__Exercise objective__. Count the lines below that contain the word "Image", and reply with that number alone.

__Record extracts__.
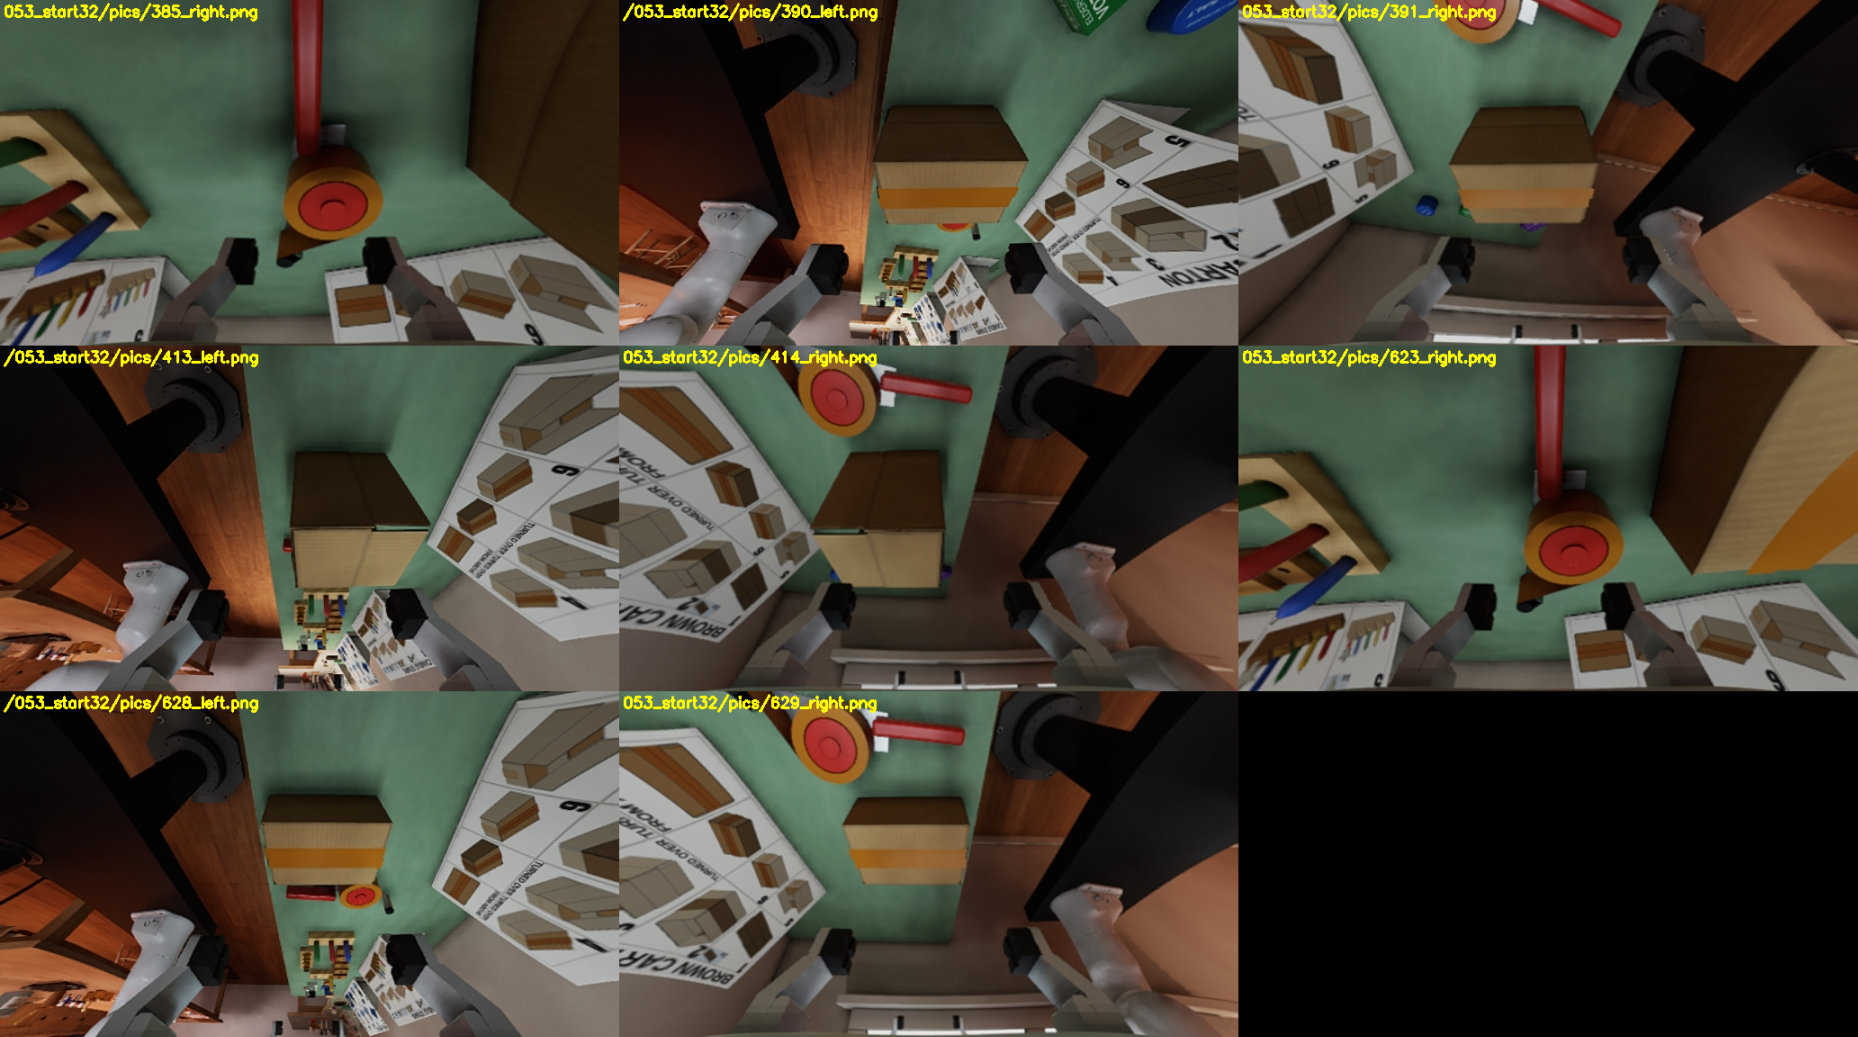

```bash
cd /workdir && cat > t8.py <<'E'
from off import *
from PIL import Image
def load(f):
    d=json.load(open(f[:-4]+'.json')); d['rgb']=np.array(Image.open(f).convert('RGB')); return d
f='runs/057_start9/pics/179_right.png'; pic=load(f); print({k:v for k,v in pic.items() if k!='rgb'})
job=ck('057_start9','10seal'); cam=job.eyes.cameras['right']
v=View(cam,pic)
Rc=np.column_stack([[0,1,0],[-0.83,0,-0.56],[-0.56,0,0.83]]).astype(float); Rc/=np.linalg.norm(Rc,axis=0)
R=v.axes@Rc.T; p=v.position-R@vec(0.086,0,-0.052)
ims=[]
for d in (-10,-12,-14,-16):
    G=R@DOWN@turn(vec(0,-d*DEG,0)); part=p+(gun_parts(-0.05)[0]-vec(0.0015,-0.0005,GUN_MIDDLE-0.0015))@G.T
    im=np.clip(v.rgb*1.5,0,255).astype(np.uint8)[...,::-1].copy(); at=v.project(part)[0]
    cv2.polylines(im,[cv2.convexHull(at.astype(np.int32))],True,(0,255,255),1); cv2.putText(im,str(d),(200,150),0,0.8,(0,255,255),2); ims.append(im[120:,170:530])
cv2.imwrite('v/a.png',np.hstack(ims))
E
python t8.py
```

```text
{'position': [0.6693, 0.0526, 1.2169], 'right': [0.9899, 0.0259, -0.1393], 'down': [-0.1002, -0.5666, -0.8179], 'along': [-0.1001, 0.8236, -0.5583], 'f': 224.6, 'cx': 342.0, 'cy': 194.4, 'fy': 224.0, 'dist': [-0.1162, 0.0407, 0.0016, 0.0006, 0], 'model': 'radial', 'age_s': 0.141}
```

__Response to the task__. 2